Artinya, kedua pihak juga harus siap menerima kekalahan secara dewasa dan
bertanggung jawab meskipun hal itu pasti hampir mustahil untuk diwujudkan
kedua kandidat. Setidaknya jika dibuat, crisis center tersebut justru akan memberi
proses belajar berdemokrasi secara dewasa dan tidak emosional.
Dalam The Art of War, Sun Tzu juga bilang, “Bagi seorang jenderal ada lima bahaya. Bertekad mati, ia bisa tewas.

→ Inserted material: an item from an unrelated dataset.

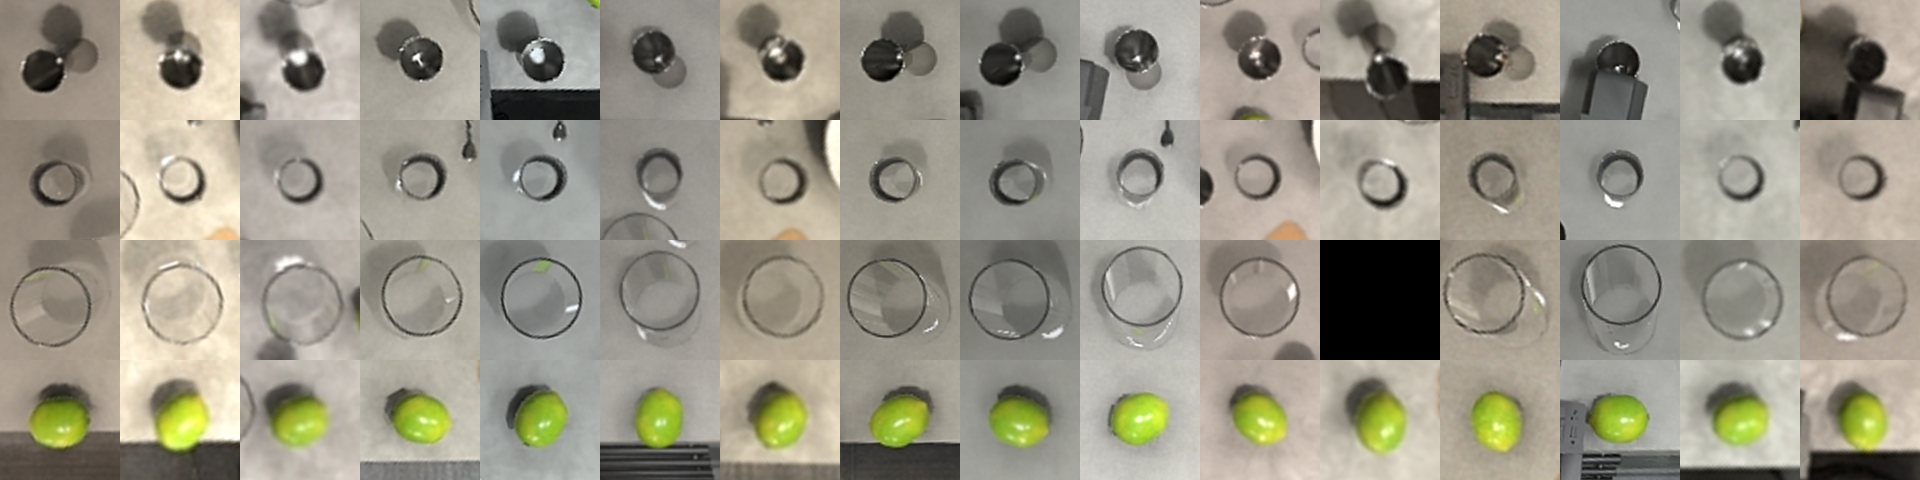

Bertekad hidup, ia bisa tertangkap. Cepat marah, ia bisa dihasut. Murni dan
jujur, ia bisa dipermalukan. Mengasihi orang banyak, ia bisa dibuat jengkel.”

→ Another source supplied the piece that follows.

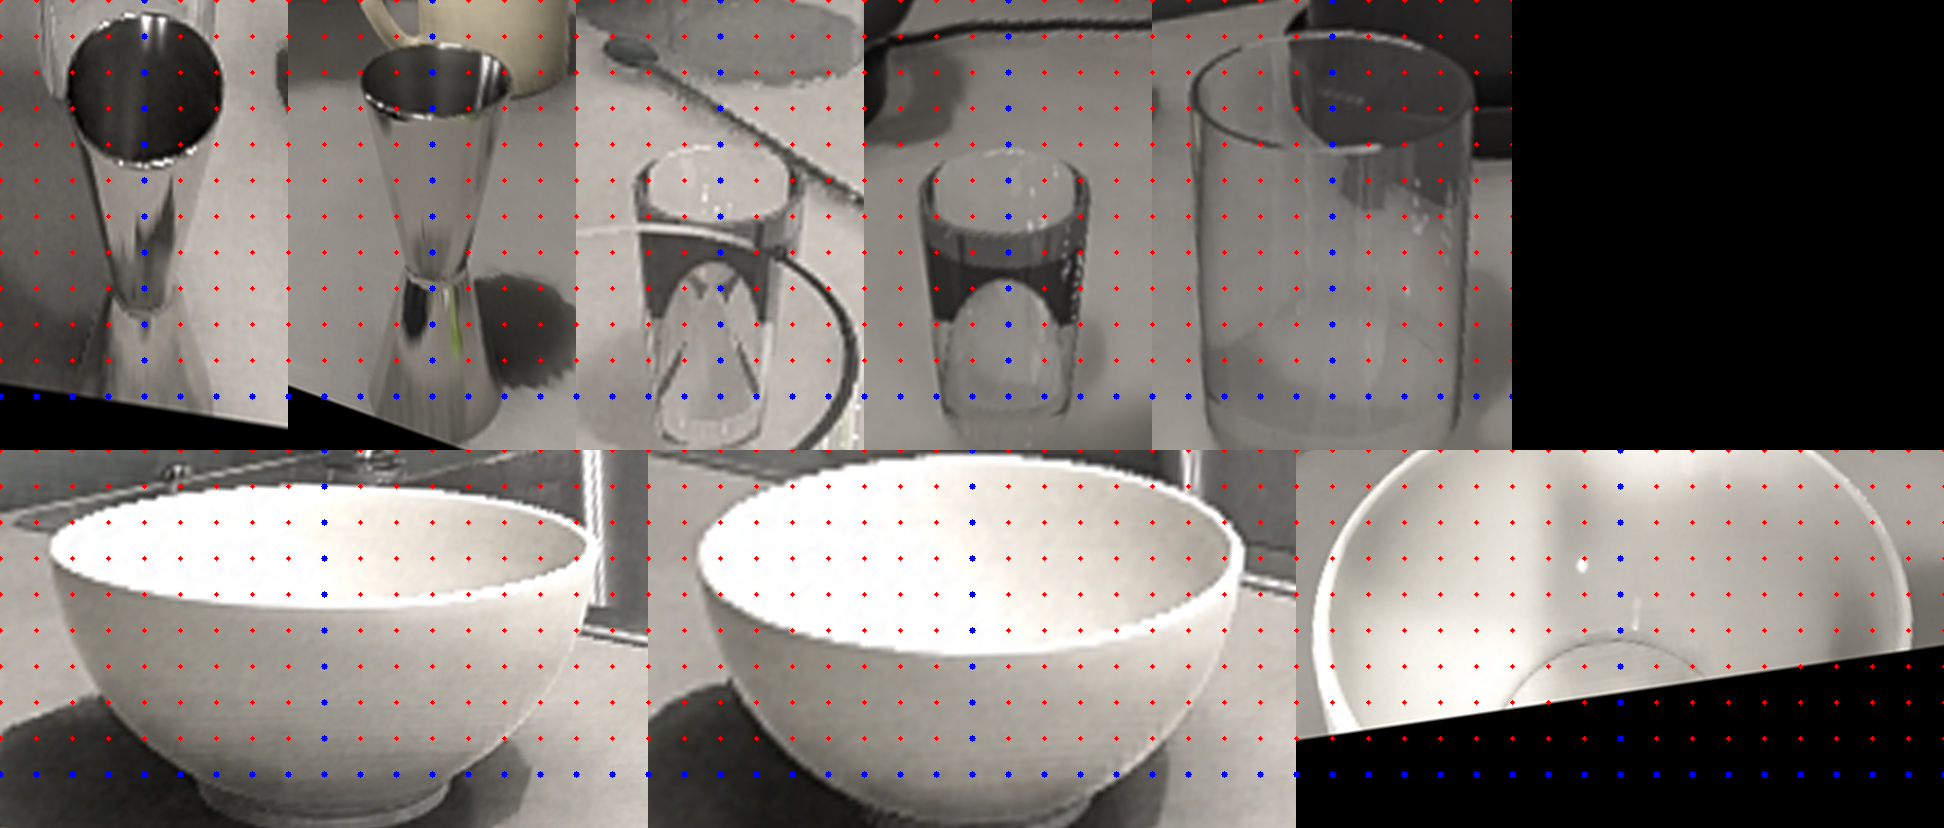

Kelima jenis tanda bahaya itu juga penting untuk dinisbatkan kepada para
capres-cawapres karena kedua kandidat pasti akan dilihat dari perilaku
berbahaya yang paling minim yang dimilikinya. Jika capres-cawapres memiliki
patriotisme yang keterlaluan dan kebablasan hingga mengatakan rela sampai
mati demi membela keyakinannya, jelas kematiannya pasti ditunggu banyak
orang. Sementara itu, jika calon pemimpin memiliki hasrat untuk terus hidup
tetapi memiliki niat untuk merusak hajat hidup orang banyak, pasti kebenaran
yang paling pahit akan diterimanya.
Apalagi jika seorang capres kita
gampang marah, dapat dipastikan dia pastilah tipikal orang yang mudah dihasut
dan diprovokasi. Juga, jika orang-orang di sekelilingnya ialah para penjilat
hebat yang mempunyai vested interest dan syahwat kekuasaan yang mahakuat.

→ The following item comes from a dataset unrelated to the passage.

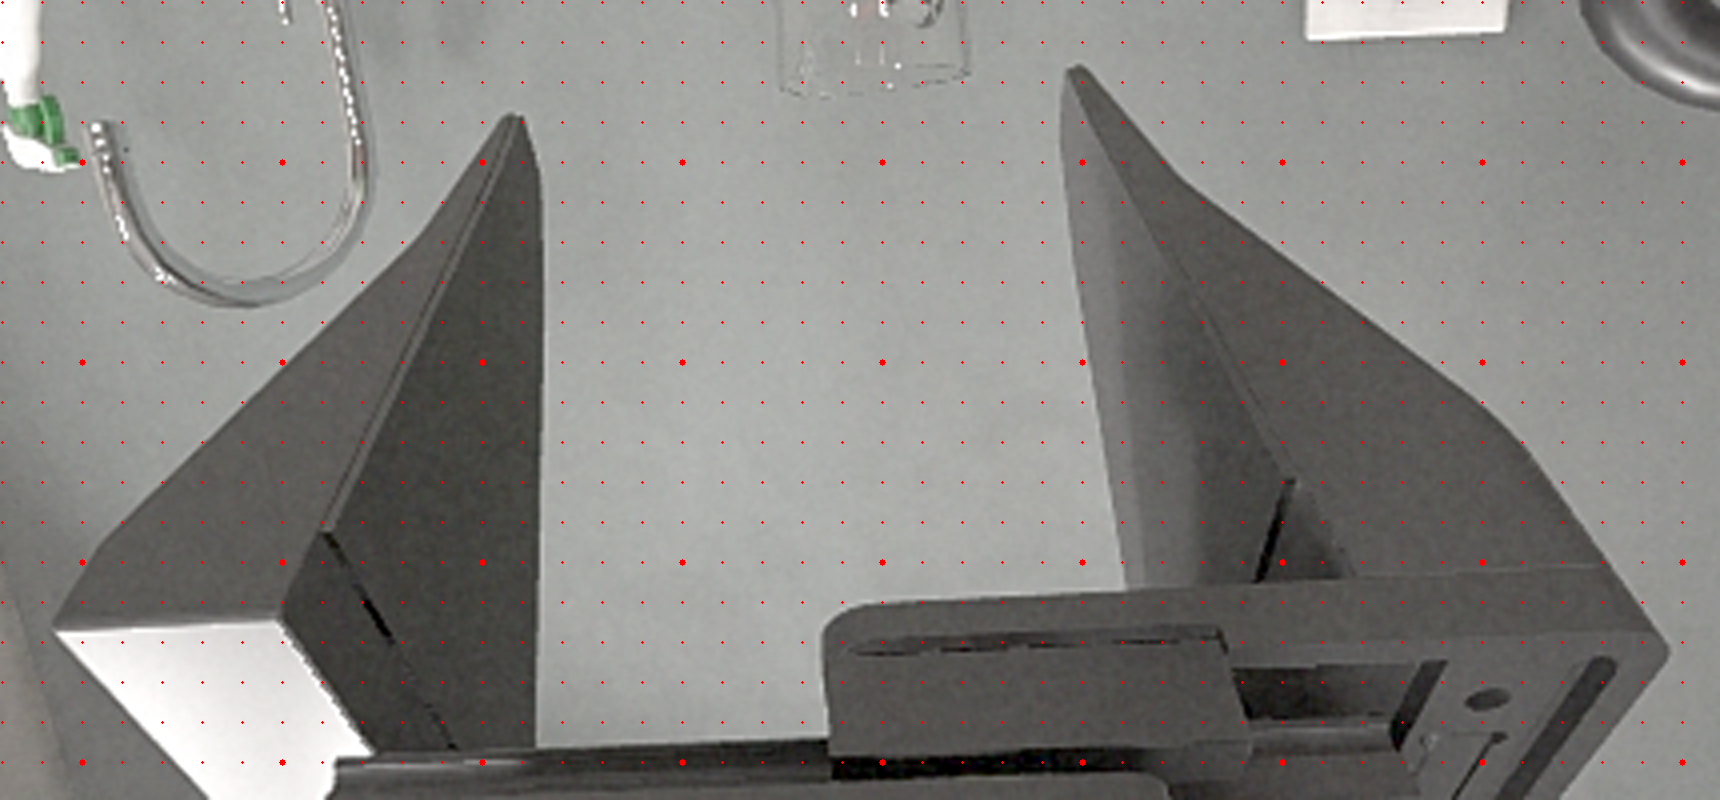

Sementara itu, calon pemimpin yang jujur dan murni hatinya juga bisa
dipermalukan orang karena biasanya tipikal calon pemimpin seperti ini mudah
percaya pada orang, tapi lupa bahwa orang yang dipercaya sekalipun bisa
berkhianat. Alhasil, pada masa kampanye saat ini, banyak sekali pelajaran
berharga yang bisa diambil kita semua.
Pendekatan emosional
Bahkan jika ingin ekstrem,
sesungguhnya model dan gaya kampanye yang dikembangkan kedua kandidat
sesungguhnya masih menggunakan pendekatan emosional yang tidak menghitung
latar bela kang pendidikan para konstituen mereka. Akhirnya situasi laksana
perang terus terjadi setiap saat, bahkan terjadi saling fitnah dan ghibah yang
berujung pada penyesatan opini tanpa fakta dan data yang jelas. Saya teringat
pada Tolstoy (1964), yang mengatakan, “And
the war began, that is, an event took place opposed to human reason and all
human nature.“ Suasana kampanye yang laksana perang seakan membuktikan
bahwa kita tak pernah berhitung dampak psikologis dari perang saling fitnah
terhadap masa depan anak-anak kita kelak.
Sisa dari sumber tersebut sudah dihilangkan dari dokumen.